The energy stored in fossil fuels — essentially solar energy
stored by plants long ago — is supplementing that falling as sunlight on
Earth’s surface today. And, Barnosky notes, fossil fuels aren’t limitless: Some
projections indicate that easily recovered oil will run out in around 50 years
at the current rate of use, and coal will be used up in another 2,000 years or
so. If humans haven’t discovered alternative sources of energy by then,
populations of all megafauna — and particularly those of humans — will crash.
Homo sapiens is
fabulously successful by ecological standards, Stanford biologists Paul Ehrlich
and Robert Pringle comment in the Aug 12. Proceedings
of the National Academy of Sciences. Not only does
the human species boast an as-yet-unchecked population growth, it has spread to
all corners of the globe and vanquished many of its predators, competitors and parasites,
they note. Previous studies suggest that humans alone consume almost a quarter
of the planet’s natural productivity, often at the expense of other species (SN: 10/13/07, p. 235).

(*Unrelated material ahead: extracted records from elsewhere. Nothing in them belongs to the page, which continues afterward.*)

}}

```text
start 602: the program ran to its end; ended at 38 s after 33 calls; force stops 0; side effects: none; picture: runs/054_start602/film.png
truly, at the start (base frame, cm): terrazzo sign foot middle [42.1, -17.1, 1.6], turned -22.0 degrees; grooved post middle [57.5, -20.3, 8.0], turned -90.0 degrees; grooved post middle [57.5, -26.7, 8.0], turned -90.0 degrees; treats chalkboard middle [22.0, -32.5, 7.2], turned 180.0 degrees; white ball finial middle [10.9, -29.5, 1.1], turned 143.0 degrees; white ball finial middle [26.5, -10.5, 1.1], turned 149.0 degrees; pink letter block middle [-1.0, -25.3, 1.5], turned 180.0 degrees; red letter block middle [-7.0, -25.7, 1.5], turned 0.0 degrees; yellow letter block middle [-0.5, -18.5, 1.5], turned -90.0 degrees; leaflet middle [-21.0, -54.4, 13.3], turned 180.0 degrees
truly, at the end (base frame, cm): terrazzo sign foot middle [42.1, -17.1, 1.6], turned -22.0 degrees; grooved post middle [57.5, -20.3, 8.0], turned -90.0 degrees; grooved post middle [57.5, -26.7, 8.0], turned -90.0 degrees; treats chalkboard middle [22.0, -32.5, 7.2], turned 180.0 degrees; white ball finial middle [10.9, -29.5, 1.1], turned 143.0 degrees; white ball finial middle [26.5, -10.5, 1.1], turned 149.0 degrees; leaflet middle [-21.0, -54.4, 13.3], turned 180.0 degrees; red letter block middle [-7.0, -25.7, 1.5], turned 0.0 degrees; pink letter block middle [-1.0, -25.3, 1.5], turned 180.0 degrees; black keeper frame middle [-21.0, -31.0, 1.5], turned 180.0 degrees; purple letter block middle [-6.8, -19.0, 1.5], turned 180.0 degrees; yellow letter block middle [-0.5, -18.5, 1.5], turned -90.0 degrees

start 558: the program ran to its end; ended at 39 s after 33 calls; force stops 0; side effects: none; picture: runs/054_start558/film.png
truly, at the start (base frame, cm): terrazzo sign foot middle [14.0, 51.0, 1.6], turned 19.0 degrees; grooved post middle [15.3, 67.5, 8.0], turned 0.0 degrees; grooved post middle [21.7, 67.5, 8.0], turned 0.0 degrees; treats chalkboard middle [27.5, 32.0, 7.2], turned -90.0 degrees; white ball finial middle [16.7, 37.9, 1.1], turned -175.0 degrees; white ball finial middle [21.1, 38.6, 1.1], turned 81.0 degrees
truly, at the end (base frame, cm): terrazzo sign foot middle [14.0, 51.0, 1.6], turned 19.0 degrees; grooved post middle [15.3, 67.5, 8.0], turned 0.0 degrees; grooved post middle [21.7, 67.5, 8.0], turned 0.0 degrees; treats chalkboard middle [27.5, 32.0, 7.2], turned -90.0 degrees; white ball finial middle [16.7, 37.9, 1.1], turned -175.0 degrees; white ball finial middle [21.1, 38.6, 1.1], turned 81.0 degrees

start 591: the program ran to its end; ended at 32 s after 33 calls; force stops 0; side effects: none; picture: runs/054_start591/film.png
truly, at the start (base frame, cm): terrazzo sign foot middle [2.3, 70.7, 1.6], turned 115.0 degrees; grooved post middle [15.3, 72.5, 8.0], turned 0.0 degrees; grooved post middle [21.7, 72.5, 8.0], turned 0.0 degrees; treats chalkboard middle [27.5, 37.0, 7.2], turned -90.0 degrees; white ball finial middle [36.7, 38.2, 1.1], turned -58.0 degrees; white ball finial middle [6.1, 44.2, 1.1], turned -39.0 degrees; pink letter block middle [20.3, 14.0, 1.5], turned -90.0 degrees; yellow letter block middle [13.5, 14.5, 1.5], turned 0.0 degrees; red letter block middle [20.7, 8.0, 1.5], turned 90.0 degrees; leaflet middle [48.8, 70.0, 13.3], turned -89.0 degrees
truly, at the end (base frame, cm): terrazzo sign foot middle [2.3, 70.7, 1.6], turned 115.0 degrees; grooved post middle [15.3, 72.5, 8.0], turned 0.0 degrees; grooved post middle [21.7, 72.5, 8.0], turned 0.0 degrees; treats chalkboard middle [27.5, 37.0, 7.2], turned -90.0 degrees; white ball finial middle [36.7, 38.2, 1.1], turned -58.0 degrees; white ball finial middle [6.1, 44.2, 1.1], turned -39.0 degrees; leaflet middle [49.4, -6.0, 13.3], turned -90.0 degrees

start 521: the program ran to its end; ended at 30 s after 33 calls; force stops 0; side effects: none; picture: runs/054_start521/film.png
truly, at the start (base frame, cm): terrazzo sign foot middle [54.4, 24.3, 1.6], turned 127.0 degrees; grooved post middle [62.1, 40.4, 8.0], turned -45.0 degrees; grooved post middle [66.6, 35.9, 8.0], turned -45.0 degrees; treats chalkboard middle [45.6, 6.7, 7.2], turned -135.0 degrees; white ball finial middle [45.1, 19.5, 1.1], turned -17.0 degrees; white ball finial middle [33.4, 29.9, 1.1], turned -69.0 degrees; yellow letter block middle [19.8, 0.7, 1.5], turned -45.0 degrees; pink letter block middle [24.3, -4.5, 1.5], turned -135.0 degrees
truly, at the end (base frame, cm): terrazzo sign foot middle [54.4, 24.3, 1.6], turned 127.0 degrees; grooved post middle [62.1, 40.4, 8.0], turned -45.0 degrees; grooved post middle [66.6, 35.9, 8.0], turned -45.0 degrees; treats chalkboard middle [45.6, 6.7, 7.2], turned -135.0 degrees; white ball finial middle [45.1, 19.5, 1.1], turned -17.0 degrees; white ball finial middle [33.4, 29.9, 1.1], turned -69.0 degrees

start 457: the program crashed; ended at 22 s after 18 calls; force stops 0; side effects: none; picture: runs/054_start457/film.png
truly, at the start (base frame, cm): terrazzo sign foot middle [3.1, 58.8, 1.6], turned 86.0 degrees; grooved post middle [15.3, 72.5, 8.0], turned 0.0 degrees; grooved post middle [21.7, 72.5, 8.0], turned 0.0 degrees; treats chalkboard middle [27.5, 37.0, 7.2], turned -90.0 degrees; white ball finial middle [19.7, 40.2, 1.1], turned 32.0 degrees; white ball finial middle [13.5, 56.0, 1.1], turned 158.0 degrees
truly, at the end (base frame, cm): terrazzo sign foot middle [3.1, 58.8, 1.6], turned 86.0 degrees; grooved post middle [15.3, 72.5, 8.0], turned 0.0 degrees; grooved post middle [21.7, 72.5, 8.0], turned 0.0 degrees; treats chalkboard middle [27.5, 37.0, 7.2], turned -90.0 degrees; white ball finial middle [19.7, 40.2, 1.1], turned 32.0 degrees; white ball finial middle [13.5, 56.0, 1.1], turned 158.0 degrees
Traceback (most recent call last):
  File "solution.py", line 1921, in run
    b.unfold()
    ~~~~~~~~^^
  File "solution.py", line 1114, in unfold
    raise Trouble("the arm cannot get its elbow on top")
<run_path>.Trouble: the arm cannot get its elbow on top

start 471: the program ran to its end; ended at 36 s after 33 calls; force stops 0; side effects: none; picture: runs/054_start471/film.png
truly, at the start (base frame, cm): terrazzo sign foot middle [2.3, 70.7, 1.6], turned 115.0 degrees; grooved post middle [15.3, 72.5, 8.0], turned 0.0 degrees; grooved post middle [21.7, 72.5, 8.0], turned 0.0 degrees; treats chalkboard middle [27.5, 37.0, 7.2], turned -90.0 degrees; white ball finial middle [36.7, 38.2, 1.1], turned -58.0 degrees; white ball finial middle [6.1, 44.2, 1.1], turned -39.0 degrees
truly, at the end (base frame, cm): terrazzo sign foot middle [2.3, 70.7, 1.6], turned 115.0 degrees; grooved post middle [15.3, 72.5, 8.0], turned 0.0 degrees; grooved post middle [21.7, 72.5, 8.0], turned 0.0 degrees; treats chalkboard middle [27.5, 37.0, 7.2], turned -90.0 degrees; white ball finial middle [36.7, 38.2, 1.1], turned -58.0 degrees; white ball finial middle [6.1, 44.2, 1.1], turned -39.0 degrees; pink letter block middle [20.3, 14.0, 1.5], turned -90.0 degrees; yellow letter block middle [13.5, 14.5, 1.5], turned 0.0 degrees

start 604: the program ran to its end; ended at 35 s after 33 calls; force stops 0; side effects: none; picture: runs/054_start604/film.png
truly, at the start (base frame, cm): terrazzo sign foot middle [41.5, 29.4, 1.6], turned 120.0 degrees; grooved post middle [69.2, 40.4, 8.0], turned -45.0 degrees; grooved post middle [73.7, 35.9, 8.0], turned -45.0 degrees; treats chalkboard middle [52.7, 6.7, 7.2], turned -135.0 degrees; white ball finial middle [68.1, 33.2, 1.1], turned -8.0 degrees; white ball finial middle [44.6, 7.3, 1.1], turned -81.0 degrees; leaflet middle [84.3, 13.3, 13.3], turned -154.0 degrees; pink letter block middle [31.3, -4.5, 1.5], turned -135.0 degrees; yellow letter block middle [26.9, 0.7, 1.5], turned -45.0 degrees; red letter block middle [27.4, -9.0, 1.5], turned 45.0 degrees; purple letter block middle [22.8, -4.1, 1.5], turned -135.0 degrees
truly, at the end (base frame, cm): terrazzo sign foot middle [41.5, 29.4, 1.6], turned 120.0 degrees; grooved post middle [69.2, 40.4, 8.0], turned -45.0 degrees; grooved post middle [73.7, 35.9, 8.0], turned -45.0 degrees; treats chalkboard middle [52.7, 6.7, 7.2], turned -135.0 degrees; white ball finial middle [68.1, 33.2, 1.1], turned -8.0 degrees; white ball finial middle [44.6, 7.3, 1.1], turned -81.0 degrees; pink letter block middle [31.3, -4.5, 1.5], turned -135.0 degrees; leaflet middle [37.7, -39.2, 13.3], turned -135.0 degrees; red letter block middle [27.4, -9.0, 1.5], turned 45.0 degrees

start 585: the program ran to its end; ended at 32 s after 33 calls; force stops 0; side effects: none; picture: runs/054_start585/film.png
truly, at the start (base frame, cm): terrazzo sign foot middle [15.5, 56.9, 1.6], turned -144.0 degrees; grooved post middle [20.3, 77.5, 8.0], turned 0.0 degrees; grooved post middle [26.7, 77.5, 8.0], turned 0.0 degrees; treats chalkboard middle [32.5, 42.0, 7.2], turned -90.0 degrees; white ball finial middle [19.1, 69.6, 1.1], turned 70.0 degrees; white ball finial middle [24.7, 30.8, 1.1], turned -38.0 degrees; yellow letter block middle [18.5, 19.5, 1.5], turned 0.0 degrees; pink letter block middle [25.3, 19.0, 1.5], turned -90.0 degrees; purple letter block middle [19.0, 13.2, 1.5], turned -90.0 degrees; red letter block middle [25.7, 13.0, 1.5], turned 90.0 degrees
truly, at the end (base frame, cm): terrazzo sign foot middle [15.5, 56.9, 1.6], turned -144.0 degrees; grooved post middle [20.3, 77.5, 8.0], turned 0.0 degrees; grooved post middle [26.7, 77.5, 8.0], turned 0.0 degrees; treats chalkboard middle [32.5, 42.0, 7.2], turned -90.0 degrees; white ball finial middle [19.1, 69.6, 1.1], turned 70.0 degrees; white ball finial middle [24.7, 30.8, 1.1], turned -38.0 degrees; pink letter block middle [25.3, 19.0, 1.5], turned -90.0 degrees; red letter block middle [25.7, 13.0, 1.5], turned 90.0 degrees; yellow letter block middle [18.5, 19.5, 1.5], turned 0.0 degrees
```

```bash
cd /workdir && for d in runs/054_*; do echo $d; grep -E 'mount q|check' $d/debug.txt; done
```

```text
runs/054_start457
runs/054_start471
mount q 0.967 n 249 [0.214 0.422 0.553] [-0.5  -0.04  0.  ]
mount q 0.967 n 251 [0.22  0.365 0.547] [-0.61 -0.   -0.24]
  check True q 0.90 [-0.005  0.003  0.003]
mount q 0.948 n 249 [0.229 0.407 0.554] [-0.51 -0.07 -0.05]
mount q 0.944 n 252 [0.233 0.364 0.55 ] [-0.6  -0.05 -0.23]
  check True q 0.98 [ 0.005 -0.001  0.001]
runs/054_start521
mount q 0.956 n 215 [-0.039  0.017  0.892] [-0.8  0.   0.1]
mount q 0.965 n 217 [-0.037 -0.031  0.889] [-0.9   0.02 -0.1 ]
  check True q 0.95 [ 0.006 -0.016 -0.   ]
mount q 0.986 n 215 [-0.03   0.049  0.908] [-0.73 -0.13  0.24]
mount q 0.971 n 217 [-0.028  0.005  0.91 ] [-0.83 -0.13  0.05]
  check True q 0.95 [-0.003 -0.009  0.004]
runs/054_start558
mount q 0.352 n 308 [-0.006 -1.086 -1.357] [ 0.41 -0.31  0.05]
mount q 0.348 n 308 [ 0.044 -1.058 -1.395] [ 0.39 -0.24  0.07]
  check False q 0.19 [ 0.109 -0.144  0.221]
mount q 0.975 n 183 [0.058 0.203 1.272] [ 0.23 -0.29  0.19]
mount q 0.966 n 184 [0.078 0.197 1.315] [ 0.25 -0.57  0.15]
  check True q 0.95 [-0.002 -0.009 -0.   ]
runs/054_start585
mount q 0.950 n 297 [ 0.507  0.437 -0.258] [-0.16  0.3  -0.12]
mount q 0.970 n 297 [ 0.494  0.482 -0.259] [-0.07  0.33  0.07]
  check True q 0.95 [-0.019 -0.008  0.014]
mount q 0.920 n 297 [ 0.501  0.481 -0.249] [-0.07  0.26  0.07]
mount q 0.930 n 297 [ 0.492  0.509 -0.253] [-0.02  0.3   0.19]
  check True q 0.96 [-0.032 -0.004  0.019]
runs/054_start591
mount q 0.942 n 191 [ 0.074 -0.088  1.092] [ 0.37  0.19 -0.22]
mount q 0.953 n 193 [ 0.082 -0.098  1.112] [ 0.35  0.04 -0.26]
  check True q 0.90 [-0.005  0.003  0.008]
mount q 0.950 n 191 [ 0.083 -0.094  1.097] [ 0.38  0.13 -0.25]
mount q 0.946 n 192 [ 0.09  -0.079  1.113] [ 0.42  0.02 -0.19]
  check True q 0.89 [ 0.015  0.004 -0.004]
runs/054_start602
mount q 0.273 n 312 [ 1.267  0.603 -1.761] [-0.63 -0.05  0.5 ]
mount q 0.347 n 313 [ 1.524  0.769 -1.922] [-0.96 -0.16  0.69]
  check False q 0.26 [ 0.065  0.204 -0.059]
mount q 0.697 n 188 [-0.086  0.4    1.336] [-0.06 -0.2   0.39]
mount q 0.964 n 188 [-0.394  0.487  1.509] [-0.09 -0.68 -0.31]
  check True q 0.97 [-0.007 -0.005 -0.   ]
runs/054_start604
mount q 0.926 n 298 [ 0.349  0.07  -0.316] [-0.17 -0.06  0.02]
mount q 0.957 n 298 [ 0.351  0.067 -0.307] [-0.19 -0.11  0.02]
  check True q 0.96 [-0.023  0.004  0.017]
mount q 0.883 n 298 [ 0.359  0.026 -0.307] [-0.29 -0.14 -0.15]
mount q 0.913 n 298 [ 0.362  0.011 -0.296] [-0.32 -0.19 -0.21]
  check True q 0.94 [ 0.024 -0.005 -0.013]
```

And biodiversity isn’t likely to improve in the near future,
the researchers note. Today’s rate of species die-offs is likely thousands of
times higher than long-term rates experienced during past geological ages. Not
only that, they say, human dominance of many ecosystems will probably stifle
the evolution of large creatures — ones that typically are highly mobile and
require large habitats — for the foreseeable future. “The fate of biological
diversity for the next 10 million years will almost certainly be determined
during the next 50 to 100 years by the activities of a single species,” Homo sapiens, Ehrlich and Pringle propose.